BACKGROUND: Cytomegalovirus (CMV) transfusion-transmitted disease (TTD) remains a clinical concern. Universal leukoreduction has become one of the main strategies for the prevention of CMV-TTD. Through prospective clinical follow-up and testing of transfusion recipients (TRs), the risk for CMV-TTD was studied. STUDY DESIGN AND METHODS: Transfused units were all leukoreduced and not prospectively screened for CMV. For TRs with negative baseline CMV testing results (CMV total antibody and DNA), all follow-up TR samples were tested for CMV total antibody and DNA, and retained linked donor serum samples were tested for CMV total antibody. In cases when CMV-TTD was suspected, donor sera were also tested for CMV DNA and selected TR samples were tested for CMV immunoglobulin M antibody. Evaluable transfusion was defined as a transfusion with TR sample(s) collected 14 to 180 days posttransfusion. RESULTS: Forty-six TRs were negative for CMV at baseline. There were 1316 evaluable cellular blood transfusions to these TRs. Of 1316 evaluable cellular products, 460 (35%) were positive for CMV total antibody tested using linked donor samples. Three cases of probable CMV-TTD were found; however, there was no definitive proof from donor follow-up that they were transfusion associated. CONCLUSION: Among all 46 baseline seronegative recipients and 1316 evaluable transfusions, the calculated overall CMV-TTD risk was up to 6.5% (95% confidence interval [CI], 1.0%-18.0%) in terms of TRs and up to 0.23% (95% CI, 0.06%-0.62%) in terms of non-CMV-screened leukoreduced cellular products. In summary, after universal leukoreduction, CMV-TTD, while uncommon, may still occur.

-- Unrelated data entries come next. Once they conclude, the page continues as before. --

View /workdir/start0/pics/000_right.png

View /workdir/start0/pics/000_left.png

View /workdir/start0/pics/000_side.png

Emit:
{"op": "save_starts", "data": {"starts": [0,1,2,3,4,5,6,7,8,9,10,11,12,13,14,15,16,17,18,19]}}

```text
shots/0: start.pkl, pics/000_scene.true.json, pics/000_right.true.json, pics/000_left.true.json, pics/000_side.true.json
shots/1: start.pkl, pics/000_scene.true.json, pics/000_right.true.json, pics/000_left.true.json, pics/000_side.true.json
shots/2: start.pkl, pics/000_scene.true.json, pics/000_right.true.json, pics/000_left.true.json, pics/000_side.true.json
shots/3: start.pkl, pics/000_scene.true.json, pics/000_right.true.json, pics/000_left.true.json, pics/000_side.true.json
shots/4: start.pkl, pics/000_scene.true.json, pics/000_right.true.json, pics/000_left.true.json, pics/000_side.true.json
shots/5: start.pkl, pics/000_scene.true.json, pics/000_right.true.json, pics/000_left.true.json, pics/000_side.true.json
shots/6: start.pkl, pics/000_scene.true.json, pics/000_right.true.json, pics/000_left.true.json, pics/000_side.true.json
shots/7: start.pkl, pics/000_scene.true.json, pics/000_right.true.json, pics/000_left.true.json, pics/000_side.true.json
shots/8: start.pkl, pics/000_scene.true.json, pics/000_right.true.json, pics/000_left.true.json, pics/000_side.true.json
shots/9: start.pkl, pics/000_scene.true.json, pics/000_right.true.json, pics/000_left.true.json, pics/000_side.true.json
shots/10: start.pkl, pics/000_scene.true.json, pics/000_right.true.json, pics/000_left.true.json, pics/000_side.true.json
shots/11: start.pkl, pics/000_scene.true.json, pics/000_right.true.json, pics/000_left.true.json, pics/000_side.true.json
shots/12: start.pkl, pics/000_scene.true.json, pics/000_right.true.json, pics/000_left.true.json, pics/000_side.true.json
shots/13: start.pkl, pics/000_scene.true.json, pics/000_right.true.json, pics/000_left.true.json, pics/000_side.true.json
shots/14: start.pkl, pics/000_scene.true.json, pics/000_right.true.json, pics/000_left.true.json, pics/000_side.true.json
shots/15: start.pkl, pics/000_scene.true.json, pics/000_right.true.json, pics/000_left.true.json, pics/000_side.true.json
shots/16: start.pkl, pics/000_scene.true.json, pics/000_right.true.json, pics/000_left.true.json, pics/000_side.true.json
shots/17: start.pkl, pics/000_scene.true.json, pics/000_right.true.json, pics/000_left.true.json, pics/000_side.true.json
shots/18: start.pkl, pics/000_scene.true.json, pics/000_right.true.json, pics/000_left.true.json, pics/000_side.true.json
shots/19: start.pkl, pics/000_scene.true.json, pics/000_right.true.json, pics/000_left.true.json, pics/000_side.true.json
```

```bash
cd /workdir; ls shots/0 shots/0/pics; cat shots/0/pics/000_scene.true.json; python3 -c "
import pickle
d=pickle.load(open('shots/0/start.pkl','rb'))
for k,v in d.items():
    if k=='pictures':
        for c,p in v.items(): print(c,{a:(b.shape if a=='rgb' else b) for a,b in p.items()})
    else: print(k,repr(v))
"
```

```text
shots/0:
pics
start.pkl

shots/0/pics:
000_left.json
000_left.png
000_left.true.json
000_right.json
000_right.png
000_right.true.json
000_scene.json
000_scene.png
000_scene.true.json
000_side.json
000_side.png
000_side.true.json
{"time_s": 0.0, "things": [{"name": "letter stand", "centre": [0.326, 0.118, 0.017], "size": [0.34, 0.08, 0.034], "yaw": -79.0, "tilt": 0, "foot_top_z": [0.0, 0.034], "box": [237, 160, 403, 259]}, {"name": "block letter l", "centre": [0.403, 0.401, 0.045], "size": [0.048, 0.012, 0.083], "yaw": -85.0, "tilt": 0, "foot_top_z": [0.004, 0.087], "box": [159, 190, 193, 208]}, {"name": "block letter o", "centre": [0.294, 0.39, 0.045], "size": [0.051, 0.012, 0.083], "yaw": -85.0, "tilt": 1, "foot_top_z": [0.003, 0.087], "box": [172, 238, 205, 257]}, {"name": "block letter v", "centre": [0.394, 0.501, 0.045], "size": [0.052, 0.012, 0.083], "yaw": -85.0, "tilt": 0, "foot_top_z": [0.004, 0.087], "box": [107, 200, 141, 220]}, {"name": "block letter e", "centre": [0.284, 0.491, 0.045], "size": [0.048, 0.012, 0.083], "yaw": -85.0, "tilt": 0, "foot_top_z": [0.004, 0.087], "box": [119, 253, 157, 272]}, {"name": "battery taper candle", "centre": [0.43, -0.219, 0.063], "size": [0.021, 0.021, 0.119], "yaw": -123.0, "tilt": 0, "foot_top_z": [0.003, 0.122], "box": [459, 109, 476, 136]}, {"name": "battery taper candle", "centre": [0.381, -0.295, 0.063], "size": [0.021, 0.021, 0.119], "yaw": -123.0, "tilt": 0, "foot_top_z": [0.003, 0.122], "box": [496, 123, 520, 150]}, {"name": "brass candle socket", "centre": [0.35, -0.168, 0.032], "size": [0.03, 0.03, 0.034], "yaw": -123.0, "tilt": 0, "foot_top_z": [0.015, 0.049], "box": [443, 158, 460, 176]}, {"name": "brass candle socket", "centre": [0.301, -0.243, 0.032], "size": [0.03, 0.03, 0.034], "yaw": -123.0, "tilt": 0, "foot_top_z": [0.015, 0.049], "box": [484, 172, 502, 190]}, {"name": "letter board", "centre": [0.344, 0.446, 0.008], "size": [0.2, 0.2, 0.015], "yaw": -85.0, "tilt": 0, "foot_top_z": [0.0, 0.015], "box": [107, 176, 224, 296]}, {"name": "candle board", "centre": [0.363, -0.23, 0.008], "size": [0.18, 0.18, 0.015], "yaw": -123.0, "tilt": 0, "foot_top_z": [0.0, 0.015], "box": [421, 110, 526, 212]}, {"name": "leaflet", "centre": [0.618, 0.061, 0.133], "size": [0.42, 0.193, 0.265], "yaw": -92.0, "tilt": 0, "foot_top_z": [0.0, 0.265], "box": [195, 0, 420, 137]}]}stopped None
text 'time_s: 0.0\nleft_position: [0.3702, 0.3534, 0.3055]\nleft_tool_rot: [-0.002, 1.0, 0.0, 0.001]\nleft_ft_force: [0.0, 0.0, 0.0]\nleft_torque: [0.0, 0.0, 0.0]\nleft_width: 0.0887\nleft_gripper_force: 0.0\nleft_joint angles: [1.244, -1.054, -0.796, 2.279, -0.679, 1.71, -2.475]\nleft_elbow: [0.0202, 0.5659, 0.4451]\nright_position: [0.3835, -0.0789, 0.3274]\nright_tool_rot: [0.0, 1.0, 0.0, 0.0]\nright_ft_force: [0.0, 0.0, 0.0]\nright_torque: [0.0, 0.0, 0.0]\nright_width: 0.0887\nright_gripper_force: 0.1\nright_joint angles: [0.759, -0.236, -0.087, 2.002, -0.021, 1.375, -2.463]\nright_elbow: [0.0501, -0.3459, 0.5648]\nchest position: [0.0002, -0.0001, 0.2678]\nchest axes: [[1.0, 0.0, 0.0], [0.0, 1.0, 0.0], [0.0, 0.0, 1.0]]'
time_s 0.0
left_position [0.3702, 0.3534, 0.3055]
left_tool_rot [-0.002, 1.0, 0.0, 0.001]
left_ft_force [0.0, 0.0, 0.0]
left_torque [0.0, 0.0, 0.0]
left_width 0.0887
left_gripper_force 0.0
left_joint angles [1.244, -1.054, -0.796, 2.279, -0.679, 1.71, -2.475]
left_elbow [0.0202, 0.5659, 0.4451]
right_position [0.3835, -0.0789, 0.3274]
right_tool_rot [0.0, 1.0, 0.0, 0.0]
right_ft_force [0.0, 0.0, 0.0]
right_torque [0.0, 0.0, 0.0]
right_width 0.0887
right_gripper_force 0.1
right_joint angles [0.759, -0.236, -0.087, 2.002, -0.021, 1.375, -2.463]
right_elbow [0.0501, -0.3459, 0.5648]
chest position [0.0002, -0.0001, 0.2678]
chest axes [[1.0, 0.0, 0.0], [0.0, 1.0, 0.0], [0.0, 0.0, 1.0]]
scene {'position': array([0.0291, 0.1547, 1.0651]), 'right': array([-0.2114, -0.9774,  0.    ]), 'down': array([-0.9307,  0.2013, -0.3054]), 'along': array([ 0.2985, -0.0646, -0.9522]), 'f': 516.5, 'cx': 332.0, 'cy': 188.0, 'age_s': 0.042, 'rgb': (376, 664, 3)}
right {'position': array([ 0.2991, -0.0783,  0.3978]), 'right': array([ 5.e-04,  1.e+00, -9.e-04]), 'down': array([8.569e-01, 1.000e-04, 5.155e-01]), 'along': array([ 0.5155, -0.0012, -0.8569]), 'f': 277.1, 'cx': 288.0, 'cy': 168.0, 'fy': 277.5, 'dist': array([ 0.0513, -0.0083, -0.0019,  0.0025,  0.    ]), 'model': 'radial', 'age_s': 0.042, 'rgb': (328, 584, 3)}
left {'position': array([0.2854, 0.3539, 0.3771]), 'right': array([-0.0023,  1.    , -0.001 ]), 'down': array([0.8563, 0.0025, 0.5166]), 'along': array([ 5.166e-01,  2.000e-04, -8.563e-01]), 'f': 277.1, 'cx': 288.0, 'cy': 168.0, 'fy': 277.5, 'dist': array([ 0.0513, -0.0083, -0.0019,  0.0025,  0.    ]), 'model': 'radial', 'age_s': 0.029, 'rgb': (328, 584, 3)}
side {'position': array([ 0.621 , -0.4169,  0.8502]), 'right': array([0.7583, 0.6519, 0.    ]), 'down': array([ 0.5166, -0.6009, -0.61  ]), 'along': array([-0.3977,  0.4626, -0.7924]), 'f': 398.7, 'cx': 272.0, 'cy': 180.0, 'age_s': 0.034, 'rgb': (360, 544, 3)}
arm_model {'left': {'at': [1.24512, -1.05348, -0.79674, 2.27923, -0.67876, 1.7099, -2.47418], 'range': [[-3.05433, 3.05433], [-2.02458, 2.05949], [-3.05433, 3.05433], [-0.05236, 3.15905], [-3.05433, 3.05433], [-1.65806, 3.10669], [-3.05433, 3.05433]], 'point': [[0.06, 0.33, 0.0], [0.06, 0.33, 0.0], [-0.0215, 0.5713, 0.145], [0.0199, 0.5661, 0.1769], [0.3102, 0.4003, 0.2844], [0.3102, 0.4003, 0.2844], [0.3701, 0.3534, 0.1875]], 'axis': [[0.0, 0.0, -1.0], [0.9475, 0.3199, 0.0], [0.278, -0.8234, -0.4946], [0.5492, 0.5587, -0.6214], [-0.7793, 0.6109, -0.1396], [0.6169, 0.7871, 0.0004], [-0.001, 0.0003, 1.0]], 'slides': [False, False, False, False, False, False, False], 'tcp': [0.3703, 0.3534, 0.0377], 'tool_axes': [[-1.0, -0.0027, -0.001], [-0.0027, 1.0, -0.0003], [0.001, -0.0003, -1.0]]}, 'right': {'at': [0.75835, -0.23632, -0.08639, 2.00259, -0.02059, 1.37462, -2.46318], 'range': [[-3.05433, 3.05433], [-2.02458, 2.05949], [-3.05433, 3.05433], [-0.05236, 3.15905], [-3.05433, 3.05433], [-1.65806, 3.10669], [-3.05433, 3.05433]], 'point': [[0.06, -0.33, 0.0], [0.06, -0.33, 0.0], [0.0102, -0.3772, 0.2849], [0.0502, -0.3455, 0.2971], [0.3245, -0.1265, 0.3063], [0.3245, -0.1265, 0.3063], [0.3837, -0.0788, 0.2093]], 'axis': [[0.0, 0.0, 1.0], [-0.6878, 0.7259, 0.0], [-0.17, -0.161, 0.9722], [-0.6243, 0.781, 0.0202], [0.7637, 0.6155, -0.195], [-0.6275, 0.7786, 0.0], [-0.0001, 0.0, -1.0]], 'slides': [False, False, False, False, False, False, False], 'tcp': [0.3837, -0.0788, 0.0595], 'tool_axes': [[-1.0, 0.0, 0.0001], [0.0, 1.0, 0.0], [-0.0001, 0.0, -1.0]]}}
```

A prospective study of multiple donor exposure blood recipients: surveillance value and limitations for hemovigilance.

BACKGROUND: There have been few recent systematic studies of blood recipients for direct evidence of blood safety, especially for emerging pathogens that may pose a threat to the blood supply. STUDY DESIGN AND METHODS: Recipients who would likely require transfusion from multiple donors were recruited and a blood specimen was collected before their first study transfusion and at intervals after their study transfusion(s). Blood samples associated with the units that were transfused to enrolled recipients were also collected. Part of each recipient specimen and selected donor specimens was tested for the targeted blood-borne agents, parvovirus B19 (B19) and Chlamydia pneumoniae (Cp), that were piloted in this study, and the remaining material was kept in a repository. RESULTS: Between April 2004 and December 2006, a total of 120 recipients were recruited with 4047 subsequent donor exposures. On average, each recipient was followed up seven times. Of recipients who were adequately followed up and were initially immunoglobulin G antibody negative, one in 31 and one to two in 49 seroconverted to B19 and Cp after a total of 922 and 1413 evaluable transfusions, respectively. The detection of seroconversion was complicated by passively acquired donor antibodies for these two seroprevalent agents. Negative results for nucleic acids of the agents limited our ability to further clarify the relationship of these seroconversions to transfusion-transmitted infection. CONCLUSION: The risk of transfusion-associated B19 infection appears to be low but no conclusion of transfusion transmission can be made for Cp. The approach piloted through this study offers added value beyond the current hemovigilance strategy in the United States.